Investigadores del Centro de Investigación en Alimentación y Desarrollo (CIAD) han hecho una contribución de gran trascendencia para la comunidad científica internacional al crear una base de datos genómicos del mango para su uso a nivel mundial.
Se espera que dicha aportación apoye futuros experimentos en mango, ya que actualmente no se conoce el genoma ni tampoco existen bases de datos genómicas.
Este logro fue resultado de un trabajo en colaboración entre académicos del CIAD, el Instituto Nacional de Ecología (Inecol) y las instituciones estadounidenses Skidmore College y la Universidad Cornell.
El análisis transcriptómico de mango (Mangifera indica L.), es resultado de la tesis doctoral de Julio César Tafolla Arellano, dirigida por Martín Ernesto Tiznado Hernández, profesor de la Coordinación de Tecnología de Alimentos de Origen Vegetal del CIAD, y fue publicado en la revista Scientific Report del grupo Nature, una publicación científica de gran prestigio a nivel global.
“Existen otros transcriptomas de mango, sin embargo, nuestro trabajo de investigación titulado “Transcriptome Analysis of Mango (Mangifera indica L.) Fruit Epidermal Peel to Identify Putative Cuticle-Associated Genes” tuvo como objetivo conocer el fenómeno de biosíntesis de cutícula, identificando los genes que participan en este proceso”, comentó Tafolla Arellano.
El análisis bioinformático, agregó, arrojó como resultado más de ciento siete mil unigenes con un N50 de 2,235 y una longitud promedio de 1,717 pares de bases, los cuales se encuentran entre los valores más altos, comparado con transcriptomas de mango anteriormente reportados.
Con esta información se creó la base datos de mango llamada “Mango RNA-Seq Database”, la cual se encuentra disponible en el enlace electrónico http://bioinfo.bti.cornell.edu/cgi-bin/mango/index.cgi
Una contribución para la economía nacional
De acuerdo a los investigadores del CIAD, el mango tiene limitada vida de anaquel, principalmente por la pérdida de peso y textura que ocurre mediante la transpiración, aunado al ataque de patógenos, lo cual limita considerablemente su comercialización en el mercado nacional e internacional.

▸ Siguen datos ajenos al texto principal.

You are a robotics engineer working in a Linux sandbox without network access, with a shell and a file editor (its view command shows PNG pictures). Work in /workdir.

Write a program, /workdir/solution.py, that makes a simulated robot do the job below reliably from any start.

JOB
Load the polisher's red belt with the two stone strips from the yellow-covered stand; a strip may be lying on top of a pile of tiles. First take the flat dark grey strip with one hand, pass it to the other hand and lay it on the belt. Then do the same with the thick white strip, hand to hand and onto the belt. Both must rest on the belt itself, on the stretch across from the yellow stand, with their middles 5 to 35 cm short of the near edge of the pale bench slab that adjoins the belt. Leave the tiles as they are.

Análisis realizados en tomate (Solanum lycopersicum) sugieren que su cutícula controla la transpiración y actúa como barrera al ataque de patógenos. Sin embargo, en el caso del mango los estudios moleculares de estos fenómenos se ven limitados por la falta de información de su genoma, por lo que la contribución del CIAD hará posible investigar diversos mecanismos de esta fruta a nivel molecular.
Los genes analizados en este estudio mediante la técnica de secuenciación de ARN de la segunda generación (RNA-Seq) son la primer evidencia molecular que apoyará en la elucidación de la biosíntesis de cutícula de mango, lo cual permitirá el diseño de estrategias para prolongar su vida postcosecha, así como de otras frutas tropicales para los que pueda ser útil esta base de datos.
Actualmente el grupo de investigación realiza un proyecto similar con guanábana (Annona muricata L.) y tiene intenciones de continuar con papaya (Carica papaya L.) y pitaya (Stenocereus thurberi L.), con el propósito de impulsar la calidad de frutos tropicales que México exporta.
La versión original y en extenso del artículo puede ser consultada en el siguiente enlace electrónico: www.nature.com/articles/srep46163.